Resampling-Based Inference in High Dimensional Linear Models via Flipscore Tests

par Daniela Corbetta (IMT)

mardi 21 avr. 2026, 11:15 → 12:15 Europe/Paris

Salle E. Picard (1R2-129)

We consider inference in high-dimensional linear models where p>>n, focusing on testing individual regression coefficients and constructing confidence statements on the set of active predictors. Existing methods such as debiased lasso and ridge projection rely on approximate inversion of X’X and yield asymptotically valid inference, but may suffer from instability and loss of accuracy in finite samples, particularly under strong dependence.
We study an alternative approach based on the flipscore test, a resampling-based procedure that approximates the null distribution of score statistics via random sign-flipping. This method avoids explicit matrix inversion, is robust to variance misspecification, and accommodates dependence among predictors. However, its standard formulation requires a full-rank design and is not directly applicable when p>n.
To address this limitation, we propose a framework combining conditional resampling with preliminary variable selection.
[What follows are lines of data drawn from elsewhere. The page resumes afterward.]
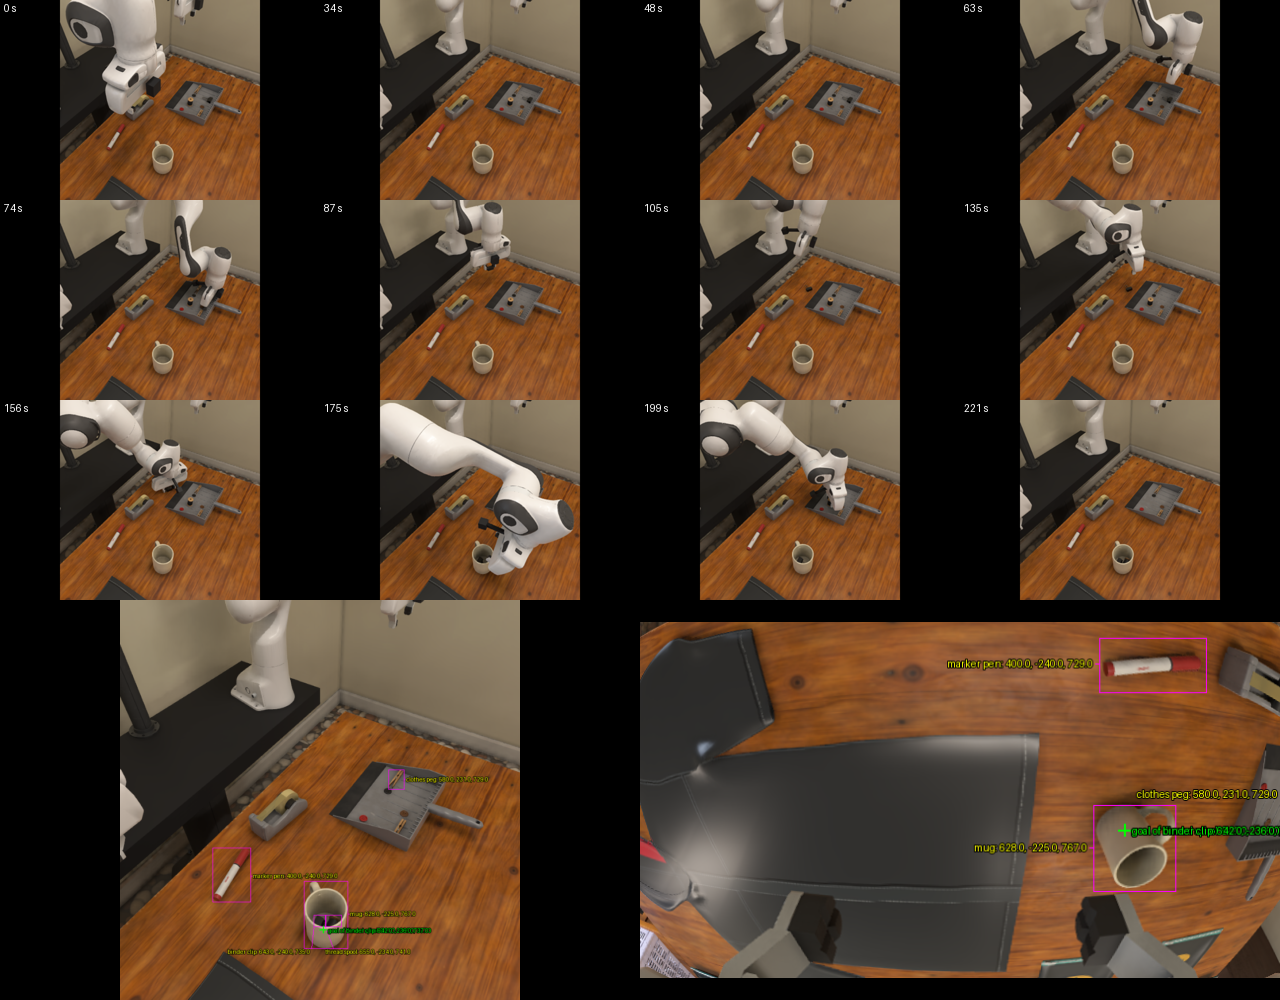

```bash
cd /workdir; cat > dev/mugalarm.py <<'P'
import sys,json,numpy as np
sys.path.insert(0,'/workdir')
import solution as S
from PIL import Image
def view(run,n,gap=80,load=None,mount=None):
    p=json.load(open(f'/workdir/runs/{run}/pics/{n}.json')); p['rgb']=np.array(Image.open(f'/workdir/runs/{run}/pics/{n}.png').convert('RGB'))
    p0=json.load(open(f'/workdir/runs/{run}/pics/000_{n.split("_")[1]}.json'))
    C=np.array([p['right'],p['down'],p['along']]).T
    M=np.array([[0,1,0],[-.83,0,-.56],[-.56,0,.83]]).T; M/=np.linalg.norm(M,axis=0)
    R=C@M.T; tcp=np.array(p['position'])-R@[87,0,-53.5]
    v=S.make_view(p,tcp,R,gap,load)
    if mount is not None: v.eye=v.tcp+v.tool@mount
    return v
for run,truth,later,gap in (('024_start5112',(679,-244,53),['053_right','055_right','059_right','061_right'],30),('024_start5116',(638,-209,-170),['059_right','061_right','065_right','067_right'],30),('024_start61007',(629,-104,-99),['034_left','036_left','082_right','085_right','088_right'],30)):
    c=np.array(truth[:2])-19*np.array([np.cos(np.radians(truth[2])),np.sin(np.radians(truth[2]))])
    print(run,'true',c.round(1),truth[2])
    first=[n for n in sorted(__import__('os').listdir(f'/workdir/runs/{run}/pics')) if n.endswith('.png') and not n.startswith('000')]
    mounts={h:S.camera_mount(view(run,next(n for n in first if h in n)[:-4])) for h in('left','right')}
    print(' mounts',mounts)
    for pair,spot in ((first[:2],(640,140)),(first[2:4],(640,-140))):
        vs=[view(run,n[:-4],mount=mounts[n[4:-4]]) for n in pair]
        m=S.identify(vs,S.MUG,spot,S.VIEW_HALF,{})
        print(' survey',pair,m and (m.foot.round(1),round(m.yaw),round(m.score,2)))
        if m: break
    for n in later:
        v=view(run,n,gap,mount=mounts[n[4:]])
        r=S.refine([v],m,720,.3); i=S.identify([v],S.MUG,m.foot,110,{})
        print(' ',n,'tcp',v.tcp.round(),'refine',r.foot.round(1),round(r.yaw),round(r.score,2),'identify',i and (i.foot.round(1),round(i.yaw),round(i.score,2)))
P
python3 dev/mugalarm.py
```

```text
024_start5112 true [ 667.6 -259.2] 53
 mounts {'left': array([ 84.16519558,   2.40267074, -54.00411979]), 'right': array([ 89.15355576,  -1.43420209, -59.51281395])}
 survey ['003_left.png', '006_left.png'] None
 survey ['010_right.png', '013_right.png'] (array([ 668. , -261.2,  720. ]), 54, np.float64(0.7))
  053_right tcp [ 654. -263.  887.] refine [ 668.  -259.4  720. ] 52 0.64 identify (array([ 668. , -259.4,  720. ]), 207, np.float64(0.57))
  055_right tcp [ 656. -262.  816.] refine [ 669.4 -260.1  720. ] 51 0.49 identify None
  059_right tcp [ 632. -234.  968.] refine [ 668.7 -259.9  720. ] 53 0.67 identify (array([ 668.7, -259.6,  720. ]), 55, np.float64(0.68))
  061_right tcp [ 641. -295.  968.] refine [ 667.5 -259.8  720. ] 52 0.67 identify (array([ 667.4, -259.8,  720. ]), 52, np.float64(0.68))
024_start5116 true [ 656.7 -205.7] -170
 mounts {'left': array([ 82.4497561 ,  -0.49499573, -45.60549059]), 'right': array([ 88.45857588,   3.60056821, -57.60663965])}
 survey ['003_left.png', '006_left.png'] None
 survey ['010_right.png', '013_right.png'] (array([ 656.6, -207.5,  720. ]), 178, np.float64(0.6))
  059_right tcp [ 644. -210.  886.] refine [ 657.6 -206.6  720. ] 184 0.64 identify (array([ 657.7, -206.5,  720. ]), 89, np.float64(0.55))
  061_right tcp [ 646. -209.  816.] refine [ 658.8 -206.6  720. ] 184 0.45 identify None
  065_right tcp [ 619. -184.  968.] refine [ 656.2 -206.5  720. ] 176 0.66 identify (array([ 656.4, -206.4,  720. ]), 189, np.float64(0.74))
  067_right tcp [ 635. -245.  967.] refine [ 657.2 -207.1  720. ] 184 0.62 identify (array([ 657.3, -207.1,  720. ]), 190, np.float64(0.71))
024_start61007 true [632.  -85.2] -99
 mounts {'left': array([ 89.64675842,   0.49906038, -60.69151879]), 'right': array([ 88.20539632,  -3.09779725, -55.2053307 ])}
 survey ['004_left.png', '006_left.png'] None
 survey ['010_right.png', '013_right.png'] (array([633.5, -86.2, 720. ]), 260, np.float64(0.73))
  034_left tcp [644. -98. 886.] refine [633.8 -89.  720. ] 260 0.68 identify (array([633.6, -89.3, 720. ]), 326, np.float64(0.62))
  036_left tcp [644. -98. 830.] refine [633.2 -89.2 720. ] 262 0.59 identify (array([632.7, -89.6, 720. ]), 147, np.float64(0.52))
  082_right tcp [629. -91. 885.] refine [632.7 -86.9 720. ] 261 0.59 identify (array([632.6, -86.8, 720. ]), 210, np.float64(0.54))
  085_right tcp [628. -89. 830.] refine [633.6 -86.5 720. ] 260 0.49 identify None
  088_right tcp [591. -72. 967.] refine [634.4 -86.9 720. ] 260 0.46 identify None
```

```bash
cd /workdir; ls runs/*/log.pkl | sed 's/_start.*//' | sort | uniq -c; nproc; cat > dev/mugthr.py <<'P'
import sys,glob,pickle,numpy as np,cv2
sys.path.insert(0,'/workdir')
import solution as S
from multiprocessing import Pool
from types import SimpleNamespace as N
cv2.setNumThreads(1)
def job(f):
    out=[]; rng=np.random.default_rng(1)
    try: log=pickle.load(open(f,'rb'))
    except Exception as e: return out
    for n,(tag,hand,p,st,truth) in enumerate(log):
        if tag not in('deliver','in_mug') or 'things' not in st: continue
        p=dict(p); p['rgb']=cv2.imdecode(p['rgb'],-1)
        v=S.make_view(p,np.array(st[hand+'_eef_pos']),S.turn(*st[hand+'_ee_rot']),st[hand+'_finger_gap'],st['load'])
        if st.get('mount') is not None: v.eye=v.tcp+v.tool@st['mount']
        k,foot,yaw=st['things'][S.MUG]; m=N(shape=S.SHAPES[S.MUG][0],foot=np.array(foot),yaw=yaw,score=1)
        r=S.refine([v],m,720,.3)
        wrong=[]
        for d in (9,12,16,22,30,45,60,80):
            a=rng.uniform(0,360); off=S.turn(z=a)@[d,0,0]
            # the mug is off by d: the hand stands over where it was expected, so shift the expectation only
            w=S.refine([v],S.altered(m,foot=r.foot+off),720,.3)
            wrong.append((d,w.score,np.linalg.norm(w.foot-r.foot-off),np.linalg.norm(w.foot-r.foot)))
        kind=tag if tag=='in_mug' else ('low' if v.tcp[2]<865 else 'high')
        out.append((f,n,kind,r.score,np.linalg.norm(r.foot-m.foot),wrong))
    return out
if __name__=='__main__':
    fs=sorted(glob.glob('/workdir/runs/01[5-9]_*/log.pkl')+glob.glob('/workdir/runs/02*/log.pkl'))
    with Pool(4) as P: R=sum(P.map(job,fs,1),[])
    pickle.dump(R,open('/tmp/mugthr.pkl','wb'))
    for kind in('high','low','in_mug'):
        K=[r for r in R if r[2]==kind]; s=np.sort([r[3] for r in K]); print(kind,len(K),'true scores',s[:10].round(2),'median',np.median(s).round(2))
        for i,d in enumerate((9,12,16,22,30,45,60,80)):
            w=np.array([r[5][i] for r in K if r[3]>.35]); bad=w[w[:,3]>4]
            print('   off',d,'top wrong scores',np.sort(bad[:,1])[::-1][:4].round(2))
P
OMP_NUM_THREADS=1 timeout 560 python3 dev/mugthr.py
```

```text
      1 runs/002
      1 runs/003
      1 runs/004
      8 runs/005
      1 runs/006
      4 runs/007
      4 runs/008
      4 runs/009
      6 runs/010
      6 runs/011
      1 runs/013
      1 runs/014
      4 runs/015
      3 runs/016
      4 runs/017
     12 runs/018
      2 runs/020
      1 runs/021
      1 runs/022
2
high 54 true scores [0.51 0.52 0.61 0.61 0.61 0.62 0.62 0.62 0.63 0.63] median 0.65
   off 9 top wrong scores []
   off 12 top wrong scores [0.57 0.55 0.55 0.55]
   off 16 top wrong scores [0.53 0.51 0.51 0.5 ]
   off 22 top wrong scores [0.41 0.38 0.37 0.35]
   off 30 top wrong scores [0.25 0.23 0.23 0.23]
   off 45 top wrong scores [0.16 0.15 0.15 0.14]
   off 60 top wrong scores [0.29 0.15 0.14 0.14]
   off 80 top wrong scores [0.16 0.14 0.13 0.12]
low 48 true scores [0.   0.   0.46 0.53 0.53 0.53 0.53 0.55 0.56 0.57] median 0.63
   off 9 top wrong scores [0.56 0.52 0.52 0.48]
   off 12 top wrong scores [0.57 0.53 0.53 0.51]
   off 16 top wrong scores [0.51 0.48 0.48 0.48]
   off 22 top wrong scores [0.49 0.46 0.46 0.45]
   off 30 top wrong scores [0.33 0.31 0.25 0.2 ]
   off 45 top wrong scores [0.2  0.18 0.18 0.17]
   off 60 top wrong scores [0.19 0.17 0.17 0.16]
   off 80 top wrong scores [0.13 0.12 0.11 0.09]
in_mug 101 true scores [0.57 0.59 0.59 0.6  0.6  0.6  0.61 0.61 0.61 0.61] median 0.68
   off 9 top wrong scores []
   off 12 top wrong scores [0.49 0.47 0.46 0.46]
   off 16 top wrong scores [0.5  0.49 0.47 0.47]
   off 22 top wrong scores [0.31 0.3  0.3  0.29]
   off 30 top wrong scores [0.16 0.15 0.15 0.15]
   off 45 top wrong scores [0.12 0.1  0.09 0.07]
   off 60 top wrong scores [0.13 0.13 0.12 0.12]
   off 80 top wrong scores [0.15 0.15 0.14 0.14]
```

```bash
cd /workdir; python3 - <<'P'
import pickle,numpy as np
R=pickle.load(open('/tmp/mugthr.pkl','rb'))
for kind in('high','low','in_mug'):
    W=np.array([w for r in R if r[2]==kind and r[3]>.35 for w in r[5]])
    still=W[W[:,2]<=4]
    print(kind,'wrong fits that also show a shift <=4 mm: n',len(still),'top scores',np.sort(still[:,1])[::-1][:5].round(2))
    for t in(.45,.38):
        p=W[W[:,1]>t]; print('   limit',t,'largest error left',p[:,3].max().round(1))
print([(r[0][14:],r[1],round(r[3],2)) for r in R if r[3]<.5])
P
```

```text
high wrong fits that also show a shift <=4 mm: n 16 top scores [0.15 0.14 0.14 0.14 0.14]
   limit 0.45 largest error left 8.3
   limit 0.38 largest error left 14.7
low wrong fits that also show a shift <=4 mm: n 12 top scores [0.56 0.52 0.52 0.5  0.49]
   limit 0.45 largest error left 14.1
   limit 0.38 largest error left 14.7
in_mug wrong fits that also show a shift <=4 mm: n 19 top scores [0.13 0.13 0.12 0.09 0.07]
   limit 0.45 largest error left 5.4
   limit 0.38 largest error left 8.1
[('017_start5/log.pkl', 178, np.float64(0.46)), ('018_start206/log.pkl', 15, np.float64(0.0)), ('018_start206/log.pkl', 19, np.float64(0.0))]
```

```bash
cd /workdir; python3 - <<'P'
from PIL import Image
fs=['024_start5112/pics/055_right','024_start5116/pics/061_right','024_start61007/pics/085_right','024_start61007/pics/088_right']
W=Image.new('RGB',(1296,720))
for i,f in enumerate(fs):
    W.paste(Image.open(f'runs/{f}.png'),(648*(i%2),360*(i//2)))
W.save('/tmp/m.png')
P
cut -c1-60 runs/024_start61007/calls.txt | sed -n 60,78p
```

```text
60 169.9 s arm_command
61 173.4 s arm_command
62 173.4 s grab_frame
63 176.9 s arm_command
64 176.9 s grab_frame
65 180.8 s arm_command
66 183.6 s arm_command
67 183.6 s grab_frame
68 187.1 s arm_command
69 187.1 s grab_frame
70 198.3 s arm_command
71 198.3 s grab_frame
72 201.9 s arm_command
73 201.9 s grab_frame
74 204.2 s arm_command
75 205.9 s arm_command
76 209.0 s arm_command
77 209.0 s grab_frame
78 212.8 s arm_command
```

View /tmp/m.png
We investigate several strategies, including lasso-based screening, SVD-based dimension reduction, and stepwise selection, and analyze their impact on validity. Under suitable conditions on the selected model, we establish asymptotic validity of the resulting tests.
We further extend the approach to simultaneous inference on the full coefficient vector via multiple testing procedures, and exploit the resampling structure to obtain post-hoc bounds on the false discovery proportion that adapt to dependence. Simulation results highlight competitive error control and power compared to state-of-the-art methods.